Vente: 600 / Evening Sale 05 décembre 2025 à Munich button next Lot 125001236

 

125001236
Hermann Max Pechstein
Weib mit Inder auf Teppich / Früchte II (Rückseite), 1910.
Oil on canvas
Estimation: € 2,000,000 / $ 2,340,000
Les informations sur la commission d´achat, les taxes et le droit de suite sont disponibles quatre semaines avant la vente.
Weib mit Inder auf Teppich / Früchte II (Rückseite). 1910.
Öl auf Leinwand, beidseitig bemalt.
Das Stillleben "Früchte II" rechts unten monogrammiert (ligiert) und datiert. 71,5 x 82,5 cm (28,1 x 32,4 in).
Im Werkverzeichnis von Aya Soika sind die beiden Gemälde der heutigen Vorder- und Rückseite betitelt als "Inder und Frauenakt" (1910/54) und "Früchte" (1910/3) und unter einer eigenen Werkverzeichnisnummer registriert.
Pechstein hat das Früchtestillleben 1910 aufgrund von Materialknappheit auf der Leinwandrückseite von "Weib mit Inder auf Teppich" ausgeführt.
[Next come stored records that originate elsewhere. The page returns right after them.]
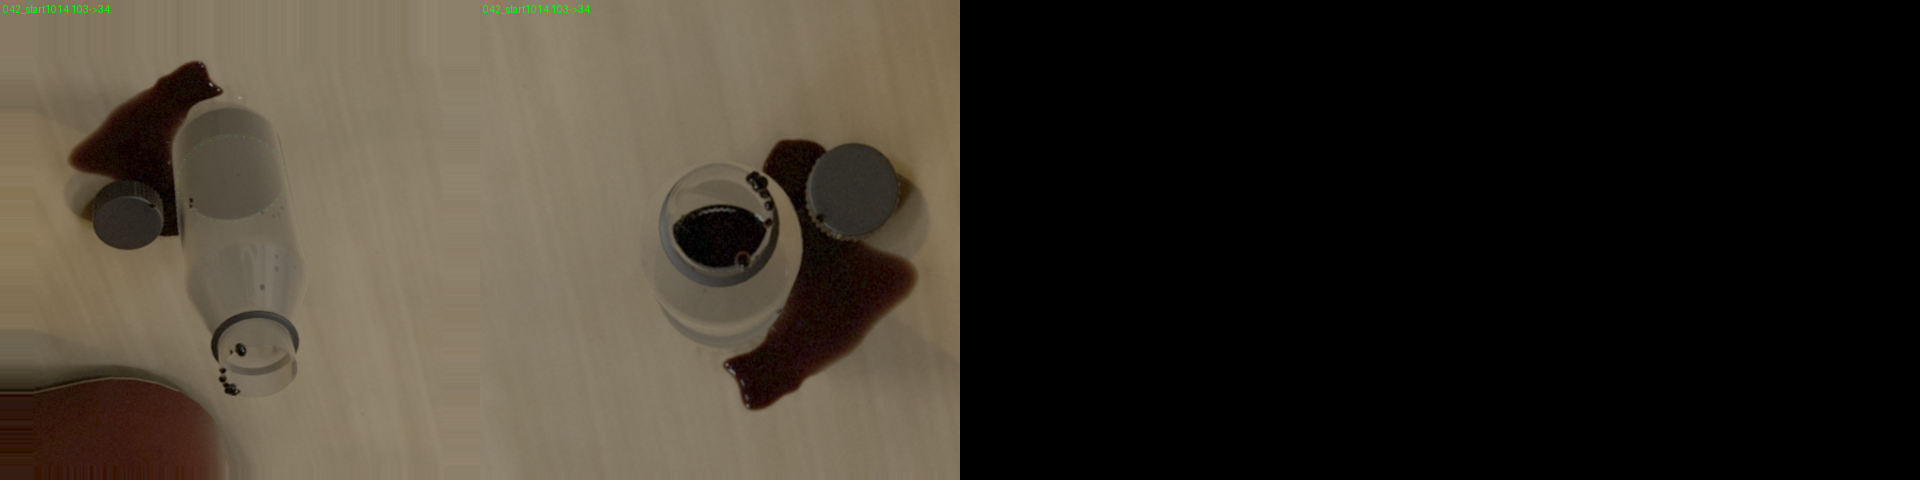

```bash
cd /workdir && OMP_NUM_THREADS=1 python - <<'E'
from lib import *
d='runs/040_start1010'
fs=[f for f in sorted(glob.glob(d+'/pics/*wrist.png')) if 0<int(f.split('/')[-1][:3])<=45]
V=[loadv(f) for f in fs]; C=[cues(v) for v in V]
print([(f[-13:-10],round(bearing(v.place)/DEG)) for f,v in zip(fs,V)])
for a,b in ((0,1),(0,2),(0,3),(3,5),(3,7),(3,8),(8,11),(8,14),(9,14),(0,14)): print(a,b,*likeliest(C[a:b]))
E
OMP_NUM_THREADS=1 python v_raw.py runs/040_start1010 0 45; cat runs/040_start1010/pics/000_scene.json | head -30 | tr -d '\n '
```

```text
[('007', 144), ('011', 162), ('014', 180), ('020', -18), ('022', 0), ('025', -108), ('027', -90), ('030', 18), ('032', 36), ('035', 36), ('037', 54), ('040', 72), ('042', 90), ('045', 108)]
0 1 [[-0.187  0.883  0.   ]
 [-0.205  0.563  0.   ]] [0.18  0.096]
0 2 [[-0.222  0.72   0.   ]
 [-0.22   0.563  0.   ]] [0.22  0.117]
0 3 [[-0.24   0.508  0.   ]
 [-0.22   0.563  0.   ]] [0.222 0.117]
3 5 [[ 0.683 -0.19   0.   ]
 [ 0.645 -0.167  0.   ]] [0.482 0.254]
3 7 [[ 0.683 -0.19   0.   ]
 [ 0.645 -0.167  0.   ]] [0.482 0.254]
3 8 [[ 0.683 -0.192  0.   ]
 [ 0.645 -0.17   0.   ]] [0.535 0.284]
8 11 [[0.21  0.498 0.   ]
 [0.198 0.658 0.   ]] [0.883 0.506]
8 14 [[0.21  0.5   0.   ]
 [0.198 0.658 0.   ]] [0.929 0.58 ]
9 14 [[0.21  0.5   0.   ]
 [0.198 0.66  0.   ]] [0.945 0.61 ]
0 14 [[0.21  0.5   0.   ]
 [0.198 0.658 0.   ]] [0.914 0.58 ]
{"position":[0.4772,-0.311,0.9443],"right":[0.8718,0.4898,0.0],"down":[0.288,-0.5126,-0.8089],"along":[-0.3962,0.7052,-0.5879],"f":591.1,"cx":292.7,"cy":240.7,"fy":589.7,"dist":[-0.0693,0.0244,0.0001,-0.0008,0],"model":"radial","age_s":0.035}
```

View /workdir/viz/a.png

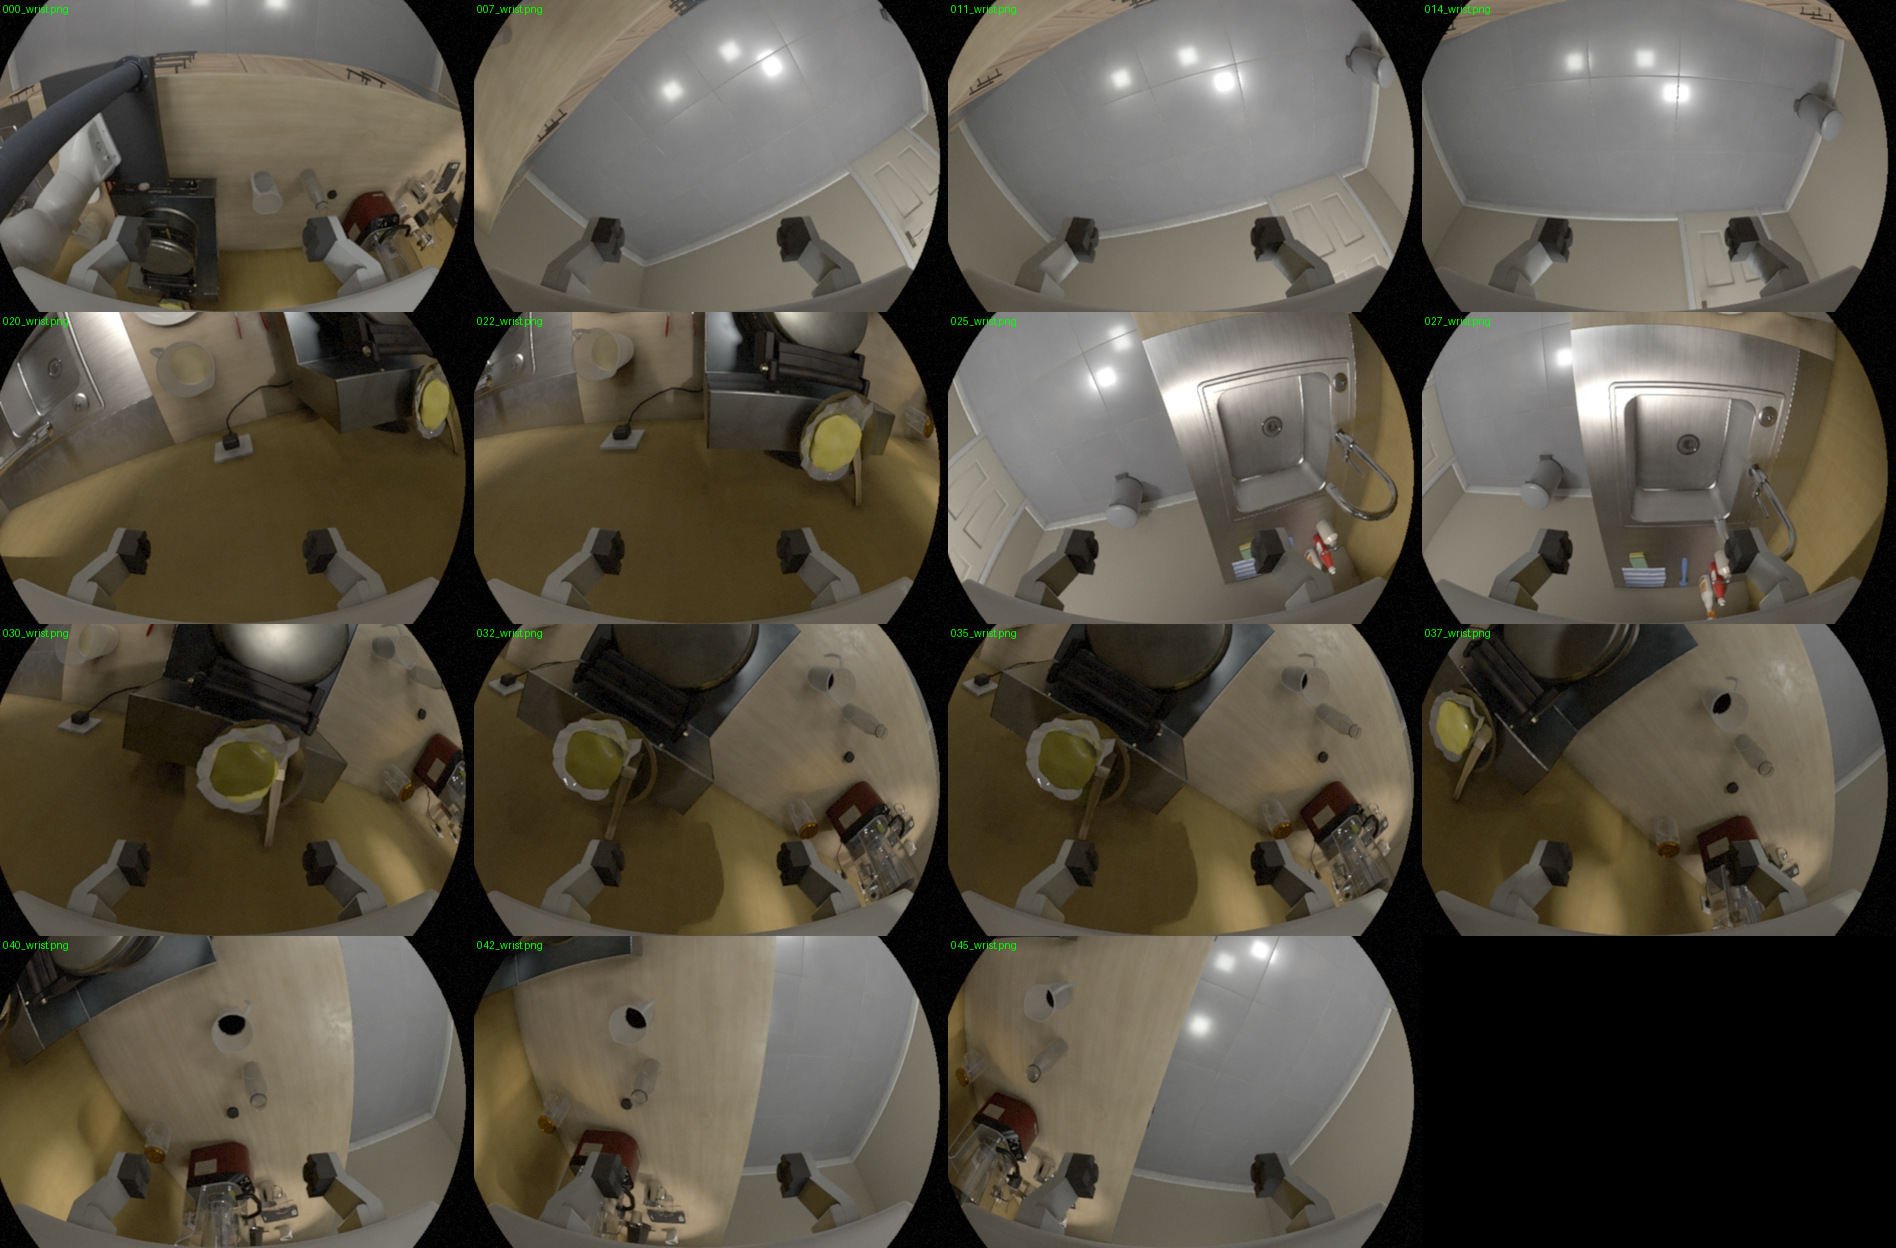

Soika verweist darauf, dass das Stillleben wohl unter dem unmittelbaren Eindruck der Cézanne-Ausstellung in der Galerie Paul Cassirer, Berlin 1909, entstanden sein dürfte, die Pechstein gemeinsam mit Kirchner und Schmidt-Rottluff besucht hat. Die vom Künstler nach Vollendung des Stilllebens über die Darstellung von "Weib mit Inder auf Teppich" angebrachte Bezeichnung "M.Pechstein / Berlin-Wilmersdorf / Durlacherstr. 14 / Früchte / 500 [Mark]" wurde 1989 im Zuge einer Ausstellung fotografisch dokumentiert und entfernt.
Pechstein hat seine Leinwände in dieser Zeit, wie u. a. auch Ernst Ludwig Kirchner, teils zweiseitig bemalt. Was damals den Gründen von Materialknappheit und finanzieller Not geschuldet war, gilt heute bei Museen und Sammlern als spannende Besonderheit.
Wie auch die beiden Gemälde "Der Große Inder" (1910, St. Louis Art Museum, Soika 1910/52) und "Inder und Weib" (1910, St. Louis Art Museum, Soika 1910/53) aus dem früheren Besitz des wichtigen amerikanischen Moderne-Sammlers Morton D. May, Saint Louis, wird auch das vorliegende Gemälde "Weib mit Inder auf Teppich" zu Beginn des Jahres 1910 in Pechsteins Berliner Atelier in der Durlacherstraße 1 entstanden sein. Das indische Modell, über das nichts weiter bekannt ist, hat Pechstein noch auf einem weiteren, heute verschollenen Gemälde festgehalten ("Inder, Hockend", verschollen, Soika 1910/55).
Für den liegenden Akt des vorliegenden Gemäldes, "Weib mit Inder auf Teppich", saß Pechstein Charlotte Kaprolat Modell. Pechstein hat "Lotte", sein wichtigstes Modell mit den sinnlichen Lippen und exotisch anmutenden Gesichtszügen, Anfang 1909 kennengelernt und kurz nach Lottes 18. Geburtstag im März 1911 geheiratet.
Das ebenfalls 1910 nach Lottes Modell entstandene und heute verschollene Aktgemälde "Weib" (1910, Soika 1910/56) hat Pechstein im "Brücke"-Raum der legendären ersten Ausstellung der Neuen Secession im Berliner Kunstsalon Maximilian Macht im Jahr 1910 präsentiert, wo es aufgrund der Motivik und der neuen, expressionistischen Malweise einen öffentlichen Skandal auslöste. [JS].
• Doppelseitig spektakulär: Aktbildnis und Fruchtstillleben aus Pechsteins bester "Brücke"-Zeit.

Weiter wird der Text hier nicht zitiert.